Однако не все считают Россию агрессивно настроенной страной. Менее многочисленная и менее популярная школа рассматривает Россию при Путине как слабую и ослабевающую державу, которая ведет оборонительную борьбу против расширения НАТО на восток и усилий Вашингтона по преобразованию внутренней политики России. По словам заслуженного профессора Нью-Йоркского университета Стивена Коэна, "Путин в первую очередь реагирует". Учёный Джон Миршаймер говорит ещё более прямолинейно: “Действия России, включая аннексию Крыма и марионеточную войну на востоке Украины, "носили оборонительный, а не наступательный характер... исходя из законных интересов безопасности". Ученики этой школы не будут цитировать Джорджа Ф. Кеннана, отца американской стратегии сдерживания периода холодной войны, о вероятных последствиях расширения НАТО около двадцати лет назад: "Будет плохая реакция со стороны России, и тогда НАТО скажут, что мы всегда говорили вам, что так поступают русские, но это просто неправильно". Россия не является, по его словам, "страной, умирающей от желания напасть на Западную Европу". Россия не нацистская Германия, и Путин не сопоставим с Гитлером. Для этих аналитиков такие аналогии только производят больше эмоционального накала, чем аналитический свет, и приводят к политическим ответным мерам, которые являются опасными.

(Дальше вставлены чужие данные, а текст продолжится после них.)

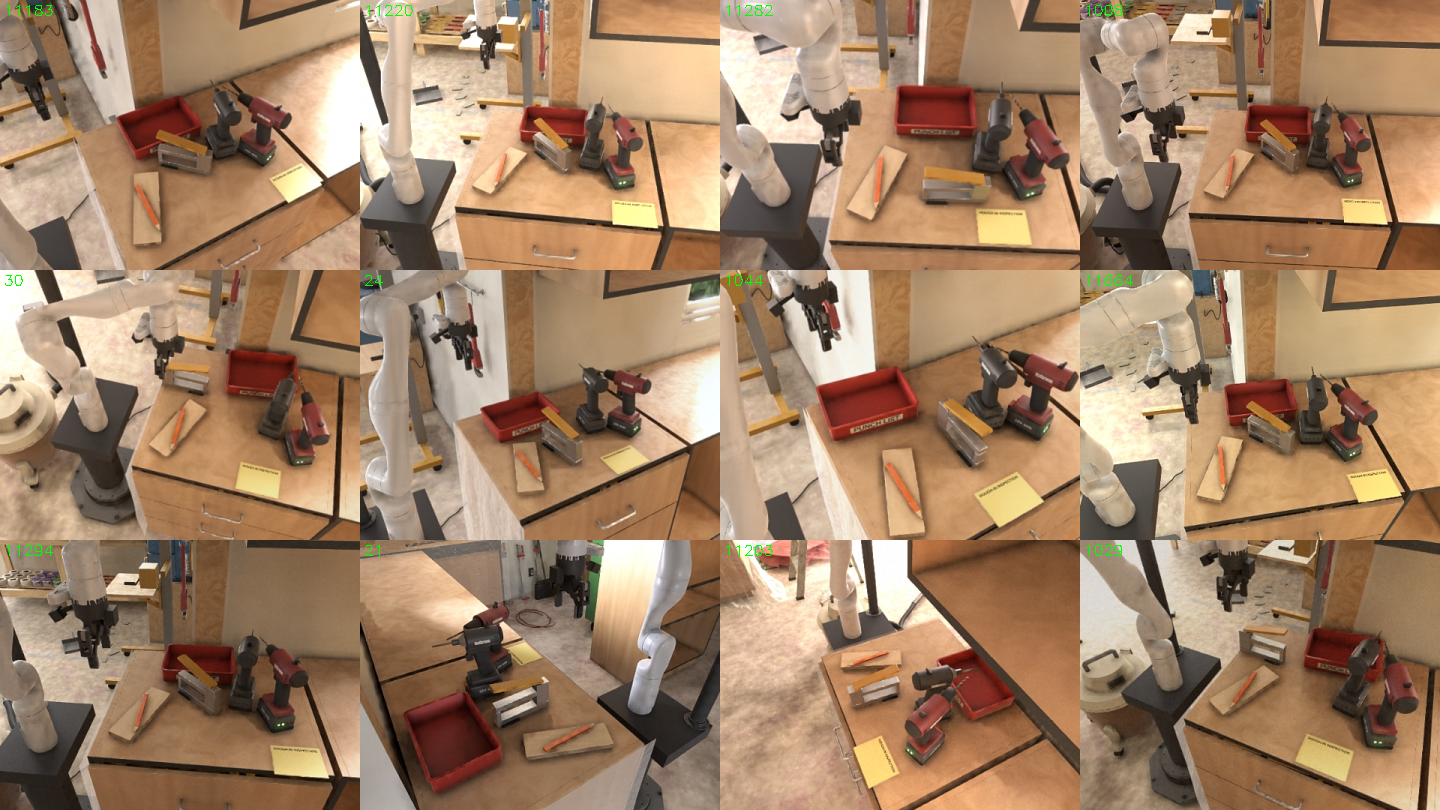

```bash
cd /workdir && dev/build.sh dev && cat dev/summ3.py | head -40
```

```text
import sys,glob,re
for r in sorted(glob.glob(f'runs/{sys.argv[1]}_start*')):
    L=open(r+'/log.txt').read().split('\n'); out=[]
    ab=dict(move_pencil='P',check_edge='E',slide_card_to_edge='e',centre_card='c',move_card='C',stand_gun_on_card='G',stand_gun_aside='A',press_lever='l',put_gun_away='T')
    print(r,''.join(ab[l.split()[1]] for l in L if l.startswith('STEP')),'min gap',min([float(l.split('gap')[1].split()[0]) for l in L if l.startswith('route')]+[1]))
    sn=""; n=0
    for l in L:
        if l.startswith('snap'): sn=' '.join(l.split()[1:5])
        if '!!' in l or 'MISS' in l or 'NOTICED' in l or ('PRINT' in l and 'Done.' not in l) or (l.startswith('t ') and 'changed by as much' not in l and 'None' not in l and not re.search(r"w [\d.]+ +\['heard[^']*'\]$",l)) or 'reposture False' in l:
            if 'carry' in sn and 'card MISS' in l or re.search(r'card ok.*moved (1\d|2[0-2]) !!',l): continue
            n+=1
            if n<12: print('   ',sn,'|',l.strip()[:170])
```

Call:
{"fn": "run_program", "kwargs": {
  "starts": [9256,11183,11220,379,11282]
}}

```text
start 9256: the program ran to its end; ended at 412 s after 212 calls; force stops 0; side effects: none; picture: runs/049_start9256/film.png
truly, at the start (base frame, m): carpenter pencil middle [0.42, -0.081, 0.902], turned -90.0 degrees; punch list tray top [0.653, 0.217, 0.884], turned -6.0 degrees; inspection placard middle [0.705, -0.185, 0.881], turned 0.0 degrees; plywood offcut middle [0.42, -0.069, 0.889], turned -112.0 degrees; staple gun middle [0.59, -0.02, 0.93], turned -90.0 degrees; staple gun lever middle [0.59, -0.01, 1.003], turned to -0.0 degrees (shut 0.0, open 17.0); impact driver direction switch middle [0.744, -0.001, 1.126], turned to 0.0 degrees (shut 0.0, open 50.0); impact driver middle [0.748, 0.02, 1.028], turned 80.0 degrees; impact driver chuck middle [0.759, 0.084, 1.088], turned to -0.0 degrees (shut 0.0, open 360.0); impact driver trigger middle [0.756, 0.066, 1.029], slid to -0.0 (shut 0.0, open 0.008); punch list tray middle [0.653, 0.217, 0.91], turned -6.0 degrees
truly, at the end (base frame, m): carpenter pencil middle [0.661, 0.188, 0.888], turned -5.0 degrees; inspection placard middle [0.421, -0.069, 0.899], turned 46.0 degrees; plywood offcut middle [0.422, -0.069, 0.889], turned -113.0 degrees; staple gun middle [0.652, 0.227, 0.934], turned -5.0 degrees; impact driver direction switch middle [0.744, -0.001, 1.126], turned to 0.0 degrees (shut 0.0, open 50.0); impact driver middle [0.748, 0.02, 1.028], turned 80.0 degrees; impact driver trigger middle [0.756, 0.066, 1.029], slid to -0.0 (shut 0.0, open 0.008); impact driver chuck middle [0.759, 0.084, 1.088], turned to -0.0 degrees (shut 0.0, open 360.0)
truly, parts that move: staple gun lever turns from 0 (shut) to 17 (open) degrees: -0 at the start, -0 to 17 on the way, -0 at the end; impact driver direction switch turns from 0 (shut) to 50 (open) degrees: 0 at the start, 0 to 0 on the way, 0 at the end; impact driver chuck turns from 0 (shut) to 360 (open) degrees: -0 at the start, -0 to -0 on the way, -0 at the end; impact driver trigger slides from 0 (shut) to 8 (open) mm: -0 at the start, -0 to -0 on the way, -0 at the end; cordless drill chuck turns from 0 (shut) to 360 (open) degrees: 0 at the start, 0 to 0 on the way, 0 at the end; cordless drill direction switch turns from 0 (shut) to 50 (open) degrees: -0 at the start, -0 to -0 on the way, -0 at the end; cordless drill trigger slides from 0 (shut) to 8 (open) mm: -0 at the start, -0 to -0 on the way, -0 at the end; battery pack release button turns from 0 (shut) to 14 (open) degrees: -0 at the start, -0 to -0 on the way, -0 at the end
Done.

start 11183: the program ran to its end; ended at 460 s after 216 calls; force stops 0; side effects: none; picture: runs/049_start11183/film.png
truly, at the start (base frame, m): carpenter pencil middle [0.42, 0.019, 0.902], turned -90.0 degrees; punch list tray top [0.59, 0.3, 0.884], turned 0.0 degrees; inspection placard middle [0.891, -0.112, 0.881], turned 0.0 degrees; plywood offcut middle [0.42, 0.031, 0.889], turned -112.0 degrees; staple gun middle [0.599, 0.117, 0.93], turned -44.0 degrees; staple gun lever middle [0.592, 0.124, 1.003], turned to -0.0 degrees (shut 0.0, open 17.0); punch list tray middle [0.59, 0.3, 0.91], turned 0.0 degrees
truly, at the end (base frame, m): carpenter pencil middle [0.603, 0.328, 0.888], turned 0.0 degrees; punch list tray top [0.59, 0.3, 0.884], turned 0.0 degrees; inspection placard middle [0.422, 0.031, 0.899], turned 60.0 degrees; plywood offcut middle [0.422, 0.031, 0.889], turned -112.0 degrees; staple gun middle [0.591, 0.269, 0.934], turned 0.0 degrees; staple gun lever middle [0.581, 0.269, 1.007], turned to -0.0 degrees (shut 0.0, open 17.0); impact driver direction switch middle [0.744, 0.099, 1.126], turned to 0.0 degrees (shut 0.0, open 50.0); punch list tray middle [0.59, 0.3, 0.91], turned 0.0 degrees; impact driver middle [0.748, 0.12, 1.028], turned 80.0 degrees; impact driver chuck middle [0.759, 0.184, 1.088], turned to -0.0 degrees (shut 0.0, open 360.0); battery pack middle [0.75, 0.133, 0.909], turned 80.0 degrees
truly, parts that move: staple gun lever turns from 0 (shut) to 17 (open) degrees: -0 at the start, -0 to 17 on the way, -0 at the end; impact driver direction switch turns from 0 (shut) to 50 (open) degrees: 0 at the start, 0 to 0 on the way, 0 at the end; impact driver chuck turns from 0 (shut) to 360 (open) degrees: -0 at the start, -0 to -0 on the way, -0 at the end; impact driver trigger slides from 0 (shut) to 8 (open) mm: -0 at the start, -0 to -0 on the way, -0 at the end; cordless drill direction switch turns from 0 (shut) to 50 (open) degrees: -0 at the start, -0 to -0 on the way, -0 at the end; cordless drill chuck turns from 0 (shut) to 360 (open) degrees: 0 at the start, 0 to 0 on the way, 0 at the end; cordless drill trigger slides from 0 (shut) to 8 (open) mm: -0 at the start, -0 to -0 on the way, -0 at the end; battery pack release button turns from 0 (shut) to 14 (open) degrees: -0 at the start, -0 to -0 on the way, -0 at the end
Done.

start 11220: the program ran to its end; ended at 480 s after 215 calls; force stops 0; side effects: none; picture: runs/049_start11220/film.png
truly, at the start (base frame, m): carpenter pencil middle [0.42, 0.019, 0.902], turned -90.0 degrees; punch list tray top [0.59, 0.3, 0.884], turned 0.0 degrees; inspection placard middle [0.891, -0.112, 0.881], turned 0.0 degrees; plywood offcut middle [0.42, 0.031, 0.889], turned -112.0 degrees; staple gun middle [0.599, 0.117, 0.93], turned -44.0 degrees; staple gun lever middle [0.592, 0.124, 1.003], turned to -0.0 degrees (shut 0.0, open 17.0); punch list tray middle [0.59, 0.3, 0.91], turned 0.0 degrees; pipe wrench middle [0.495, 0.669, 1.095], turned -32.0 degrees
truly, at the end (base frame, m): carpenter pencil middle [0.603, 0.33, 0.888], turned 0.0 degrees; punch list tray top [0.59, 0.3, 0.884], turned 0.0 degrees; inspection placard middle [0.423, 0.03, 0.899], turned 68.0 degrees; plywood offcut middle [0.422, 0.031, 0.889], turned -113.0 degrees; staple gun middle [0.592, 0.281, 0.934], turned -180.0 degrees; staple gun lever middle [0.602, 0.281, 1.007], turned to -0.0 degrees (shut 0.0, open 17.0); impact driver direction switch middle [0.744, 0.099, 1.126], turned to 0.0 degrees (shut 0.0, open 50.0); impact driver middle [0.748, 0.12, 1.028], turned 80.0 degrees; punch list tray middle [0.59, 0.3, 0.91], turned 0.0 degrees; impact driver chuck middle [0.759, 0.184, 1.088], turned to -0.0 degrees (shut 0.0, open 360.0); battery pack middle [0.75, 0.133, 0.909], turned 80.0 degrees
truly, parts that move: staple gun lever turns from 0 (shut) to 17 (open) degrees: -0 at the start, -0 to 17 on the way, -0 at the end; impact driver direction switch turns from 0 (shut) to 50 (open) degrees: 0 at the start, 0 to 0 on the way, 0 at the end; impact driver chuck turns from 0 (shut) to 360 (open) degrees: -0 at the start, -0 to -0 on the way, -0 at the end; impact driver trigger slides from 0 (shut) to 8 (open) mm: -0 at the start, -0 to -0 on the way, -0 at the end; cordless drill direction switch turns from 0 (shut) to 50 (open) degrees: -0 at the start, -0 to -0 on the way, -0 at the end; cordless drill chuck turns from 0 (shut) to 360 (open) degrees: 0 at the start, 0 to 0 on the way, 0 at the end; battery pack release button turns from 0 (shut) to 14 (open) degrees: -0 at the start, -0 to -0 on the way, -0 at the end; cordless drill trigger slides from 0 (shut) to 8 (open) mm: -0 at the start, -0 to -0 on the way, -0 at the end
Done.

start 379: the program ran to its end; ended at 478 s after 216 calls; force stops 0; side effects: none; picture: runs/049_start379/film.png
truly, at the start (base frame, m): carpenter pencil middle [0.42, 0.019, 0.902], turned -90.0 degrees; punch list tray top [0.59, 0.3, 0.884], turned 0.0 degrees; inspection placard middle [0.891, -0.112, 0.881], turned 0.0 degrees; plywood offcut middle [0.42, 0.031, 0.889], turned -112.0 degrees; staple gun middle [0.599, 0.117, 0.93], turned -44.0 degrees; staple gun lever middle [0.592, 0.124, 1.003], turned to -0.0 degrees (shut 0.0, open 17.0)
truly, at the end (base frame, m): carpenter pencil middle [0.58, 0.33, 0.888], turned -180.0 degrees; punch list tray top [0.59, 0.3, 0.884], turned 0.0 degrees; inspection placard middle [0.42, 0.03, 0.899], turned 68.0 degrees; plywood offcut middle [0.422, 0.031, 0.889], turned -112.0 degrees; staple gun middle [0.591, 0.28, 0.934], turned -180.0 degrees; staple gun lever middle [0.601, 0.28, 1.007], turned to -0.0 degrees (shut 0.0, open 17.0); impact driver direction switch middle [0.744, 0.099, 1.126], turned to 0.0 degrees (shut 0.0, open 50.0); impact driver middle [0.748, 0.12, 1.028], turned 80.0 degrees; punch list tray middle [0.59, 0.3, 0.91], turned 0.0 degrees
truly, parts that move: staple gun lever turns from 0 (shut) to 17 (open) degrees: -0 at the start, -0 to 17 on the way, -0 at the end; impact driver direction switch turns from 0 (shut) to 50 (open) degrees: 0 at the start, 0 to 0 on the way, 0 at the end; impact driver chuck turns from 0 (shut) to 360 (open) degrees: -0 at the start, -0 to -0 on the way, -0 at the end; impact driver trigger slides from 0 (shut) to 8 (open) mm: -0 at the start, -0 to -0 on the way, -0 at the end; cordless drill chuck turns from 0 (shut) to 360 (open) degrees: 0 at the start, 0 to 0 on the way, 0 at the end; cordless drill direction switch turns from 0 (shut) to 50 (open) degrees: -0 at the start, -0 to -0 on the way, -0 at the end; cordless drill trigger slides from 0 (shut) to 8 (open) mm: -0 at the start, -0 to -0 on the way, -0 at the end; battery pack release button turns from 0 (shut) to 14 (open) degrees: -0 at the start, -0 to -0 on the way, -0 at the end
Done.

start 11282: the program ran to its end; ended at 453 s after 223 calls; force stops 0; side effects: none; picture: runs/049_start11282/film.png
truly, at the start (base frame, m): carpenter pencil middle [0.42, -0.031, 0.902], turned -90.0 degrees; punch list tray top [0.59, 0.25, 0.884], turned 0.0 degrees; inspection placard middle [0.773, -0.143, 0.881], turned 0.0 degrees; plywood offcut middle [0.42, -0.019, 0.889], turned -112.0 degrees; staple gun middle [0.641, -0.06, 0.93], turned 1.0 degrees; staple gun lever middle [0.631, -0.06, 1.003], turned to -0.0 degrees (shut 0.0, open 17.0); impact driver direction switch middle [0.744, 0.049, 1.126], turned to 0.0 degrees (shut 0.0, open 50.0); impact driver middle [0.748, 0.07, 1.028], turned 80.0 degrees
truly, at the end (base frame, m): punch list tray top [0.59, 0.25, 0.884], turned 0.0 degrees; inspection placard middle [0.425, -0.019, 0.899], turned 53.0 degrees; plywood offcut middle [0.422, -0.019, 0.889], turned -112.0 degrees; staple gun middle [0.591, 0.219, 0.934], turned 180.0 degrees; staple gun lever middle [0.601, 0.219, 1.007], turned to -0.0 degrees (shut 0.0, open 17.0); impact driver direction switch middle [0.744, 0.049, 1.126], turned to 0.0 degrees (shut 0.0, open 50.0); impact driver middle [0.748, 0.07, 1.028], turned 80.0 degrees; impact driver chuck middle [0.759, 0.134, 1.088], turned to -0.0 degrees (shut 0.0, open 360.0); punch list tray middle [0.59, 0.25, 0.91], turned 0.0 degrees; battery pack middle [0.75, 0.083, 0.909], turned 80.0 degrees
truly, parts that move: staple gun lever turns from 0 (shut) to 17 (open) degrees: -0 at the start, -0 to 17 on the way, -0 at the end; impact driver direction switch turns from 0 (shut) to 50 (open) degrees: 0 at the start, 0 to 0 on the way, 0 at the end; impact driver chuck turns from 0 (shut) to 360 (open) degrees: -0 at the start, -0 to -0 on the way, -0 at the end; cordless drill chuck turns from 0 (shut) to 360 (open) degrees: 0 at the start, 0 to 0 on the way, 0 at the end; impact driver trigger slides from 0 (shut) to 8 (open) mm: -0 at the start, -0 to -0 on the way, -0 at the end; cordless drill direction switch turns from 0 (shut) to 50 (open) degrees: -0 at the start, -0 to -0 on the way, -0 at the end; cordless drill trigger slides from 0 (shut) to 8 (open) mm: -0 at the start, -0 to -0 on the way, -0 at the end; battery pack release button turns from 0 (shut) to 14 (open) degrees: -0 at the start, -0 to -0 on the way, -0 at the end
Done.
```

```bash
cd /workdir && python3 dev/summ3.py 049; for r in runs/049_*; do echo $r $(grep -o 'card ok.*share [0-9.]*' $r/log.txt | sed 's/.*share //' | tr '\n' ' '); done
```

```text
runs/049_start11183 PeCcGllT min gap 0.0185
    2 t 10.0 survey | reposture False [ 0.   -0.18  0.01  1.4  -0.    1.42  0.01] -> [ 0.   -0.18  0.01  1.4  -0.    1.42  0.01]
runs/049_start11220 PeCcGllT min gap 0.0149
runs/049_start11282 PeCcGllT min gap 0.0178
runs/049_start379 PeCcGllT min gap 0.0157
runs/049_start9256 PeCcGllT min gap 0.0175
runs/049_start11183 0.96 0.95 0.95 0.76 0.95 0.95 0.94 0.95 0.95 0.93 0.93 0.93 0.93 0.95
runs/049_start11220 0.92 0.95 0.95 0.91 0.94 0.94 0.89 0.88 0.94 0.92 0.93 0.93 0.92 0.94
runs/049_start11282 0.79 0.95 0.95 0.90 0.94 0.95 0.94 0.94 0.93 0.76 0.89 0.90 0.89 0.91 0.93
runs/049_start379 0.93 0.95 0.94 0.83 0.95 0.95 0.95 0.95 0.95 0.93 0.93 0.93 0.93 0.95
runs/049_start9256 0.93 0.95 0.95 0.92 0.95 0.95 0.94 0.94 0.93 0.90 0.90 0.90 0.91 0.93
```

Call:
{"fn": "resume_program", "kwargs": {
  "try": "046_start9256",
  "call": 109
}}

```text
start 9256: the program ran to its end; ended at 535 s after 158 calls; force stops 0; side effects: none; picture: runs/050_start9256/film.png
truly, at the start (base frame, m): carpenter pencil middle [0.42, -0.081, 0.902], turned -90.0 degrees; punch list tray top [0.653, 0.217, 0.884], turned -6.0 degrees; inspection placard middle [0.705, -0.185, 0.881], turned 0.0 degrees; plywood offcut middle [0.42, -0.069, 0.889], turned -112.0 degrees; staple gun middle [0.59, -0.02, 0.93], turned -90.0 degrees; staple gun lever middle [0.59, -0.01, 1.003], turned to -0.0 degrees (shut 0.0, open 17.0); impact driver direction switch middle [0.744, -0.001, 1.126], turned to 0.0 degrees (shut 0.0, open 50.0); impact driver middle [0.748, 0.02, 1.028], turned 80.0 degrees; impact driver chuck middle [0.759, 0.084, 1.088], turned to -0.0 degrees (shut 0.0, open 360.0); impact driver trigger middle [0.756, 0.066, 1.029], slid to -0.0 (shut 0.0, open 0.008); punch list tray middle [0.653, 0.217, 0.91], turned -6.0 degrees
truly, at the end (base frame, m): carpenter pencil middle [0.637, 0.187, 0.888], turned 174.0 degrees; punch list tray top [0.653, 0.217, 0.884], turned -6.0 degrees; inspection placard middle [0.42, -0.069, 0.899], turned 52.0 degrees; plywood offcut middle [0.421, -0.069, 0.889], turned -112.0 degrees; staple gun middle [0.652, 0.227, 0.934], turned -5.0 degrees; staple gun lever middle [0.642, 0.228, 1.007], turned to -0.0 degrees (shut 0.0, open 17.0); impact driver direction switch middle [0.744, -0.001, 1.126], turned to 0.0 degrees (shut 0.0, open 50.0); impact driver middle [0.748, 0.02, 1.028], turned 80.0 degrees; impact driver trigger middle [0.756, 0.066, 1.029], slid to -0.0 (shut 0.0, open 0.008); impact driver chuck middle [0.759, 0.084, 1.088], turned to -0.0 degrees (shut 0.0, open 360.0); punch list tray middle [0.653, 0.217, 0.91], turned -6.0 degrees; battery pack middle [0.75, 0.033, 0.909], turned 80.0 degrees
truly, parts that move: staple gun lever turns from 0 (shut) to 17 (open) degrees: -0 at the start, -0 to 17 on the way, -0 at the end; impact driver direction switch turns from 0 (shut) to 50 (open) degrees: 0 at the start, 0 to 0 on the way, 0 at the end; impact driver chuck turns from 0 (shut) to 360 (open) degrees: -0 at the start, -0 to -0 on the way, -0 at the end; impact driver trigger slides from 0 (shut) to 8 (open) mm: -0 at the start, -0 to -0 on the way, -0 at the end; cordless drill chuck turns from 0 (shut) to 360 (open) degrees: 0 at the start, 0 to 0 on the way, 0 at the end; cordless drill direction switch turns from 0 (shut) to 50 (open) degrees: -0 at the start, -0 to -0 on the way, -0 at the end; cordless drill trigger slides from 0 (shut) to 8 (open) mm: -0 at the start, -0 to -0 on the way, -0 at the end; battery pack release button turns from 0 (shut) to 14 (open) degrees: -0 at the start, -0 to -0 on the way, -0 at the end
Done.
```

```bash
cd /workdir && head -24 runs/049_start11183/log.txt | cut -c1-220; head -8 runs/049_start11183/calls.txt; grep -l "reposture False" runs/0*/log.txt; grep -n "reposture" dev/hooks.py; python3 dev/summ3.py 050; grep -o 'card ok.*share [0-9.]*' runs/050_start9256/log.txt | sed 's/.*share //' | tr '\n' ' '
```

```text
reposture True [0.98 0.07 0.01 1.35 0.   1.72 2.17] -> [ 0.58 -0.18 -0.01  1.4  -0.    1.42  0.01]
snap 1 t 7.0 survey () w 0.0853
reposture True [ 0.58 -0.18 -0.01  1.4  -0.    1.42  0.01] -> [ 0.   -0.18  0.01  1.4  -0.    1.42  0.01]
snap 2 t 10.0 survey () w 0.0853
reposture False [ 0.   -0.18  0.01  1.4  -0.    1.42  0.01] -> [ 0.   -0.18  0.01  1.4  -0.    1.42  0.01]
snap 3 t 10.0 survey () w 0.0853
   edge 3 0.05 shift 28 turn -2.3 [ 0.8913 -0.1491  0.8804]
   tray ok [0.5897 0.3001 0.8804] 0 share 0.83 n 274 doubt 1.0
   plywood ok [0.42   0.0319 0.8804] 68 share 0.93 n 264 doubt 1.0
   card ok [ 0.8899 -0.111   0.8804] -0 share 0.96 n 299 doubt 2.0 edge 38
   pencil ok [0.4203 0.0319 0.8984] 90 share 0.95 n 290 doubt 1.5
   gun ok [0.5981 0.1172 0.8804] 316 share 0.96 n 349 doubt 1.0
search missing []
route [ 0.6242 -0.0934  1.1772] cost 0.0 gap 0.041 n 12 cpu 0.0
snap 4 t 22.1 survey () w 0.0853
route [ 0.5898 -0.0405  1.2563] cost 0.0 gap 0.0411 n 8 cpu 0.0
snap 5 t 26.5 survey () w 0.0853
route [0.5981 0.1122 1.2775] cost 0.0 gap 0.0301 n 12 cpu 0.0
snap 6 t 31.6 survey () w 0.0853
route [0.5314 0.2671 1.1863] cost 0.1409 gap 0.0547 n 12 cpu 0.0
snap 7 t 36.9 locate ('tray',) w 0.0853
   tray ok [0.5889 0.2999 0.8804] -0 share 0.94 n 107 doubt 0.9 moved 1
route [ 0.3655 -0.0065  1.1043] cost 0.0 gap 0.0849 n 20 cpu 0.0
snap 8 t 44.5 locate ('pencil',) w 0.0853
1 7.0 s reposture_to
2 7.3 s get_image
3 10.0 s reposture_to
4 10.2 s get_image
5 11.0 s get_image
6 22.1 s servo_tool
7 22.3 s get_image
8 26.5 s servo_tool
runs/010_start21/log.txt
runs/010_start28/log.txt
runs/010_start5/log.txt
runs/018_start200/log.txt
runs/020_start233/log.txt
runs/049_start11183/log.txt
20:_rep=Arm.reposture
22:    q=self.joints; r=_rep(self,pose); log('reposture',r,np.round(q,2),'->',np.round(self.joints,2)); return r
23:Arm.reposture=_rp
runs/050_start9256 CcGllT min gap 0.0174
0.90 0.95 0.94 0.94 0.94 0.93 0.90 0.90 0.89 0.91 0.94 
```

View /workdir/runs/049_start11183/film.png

Отмечается, что когда враждебные действия страны коренятся в страхе и уязвимости, непоколебимая решимость и военная готовность, столь необходимые для борьбы с угрозой гитлеровского типа, могут оказаться контрпродуктивными. Вместо того чтобы предотвращать агрессию, демонстрируя волю к ответным действиям, принудительные шаги против государства, которое уже видит в себе угрозу, могут усилить ощущение уязвимости и вызвать опасную эскалационную реакцию. Они отмечают, что Соединенные Штаты испытали это явление в бывшей советской республике Грузия в 2008 году. Будучи убежденными в том, что Россия имеет агрессивные планы в отношении своего южного соседа, вашингтонские политики ускорили американскую военную подготовку Грузии, открыто выступали за вхождение Тбилиси в НАТО и неоднократно предупреждали Москву о недопустимости военных действий, полагая, что такая твердая поддержка будет сдерживать российскую агрессию. На самом деле, это имело обратный эффект. Россия была все больше встревожена перспективой вступления Грузии в НАТО, в то время как Тбилиси почувствовал поддержку со стороны Америки в проведении военной операции в отделившемся грузинском регионе Южной Осетии, которая привела к немедленному и массовому военному реагированию России, включавшему скоординированную серию кибератак. Результатом стала легко предсказуемая война, которую Соединенные Штаты не смогли предотвратить, оставив Белому дому неприятный выбор между безрезультатным протестом против завоевания Россией отколовшихся регионов Грузии и угрозой ядерной войны в ответ на превосходство России над другими традиционными регионами.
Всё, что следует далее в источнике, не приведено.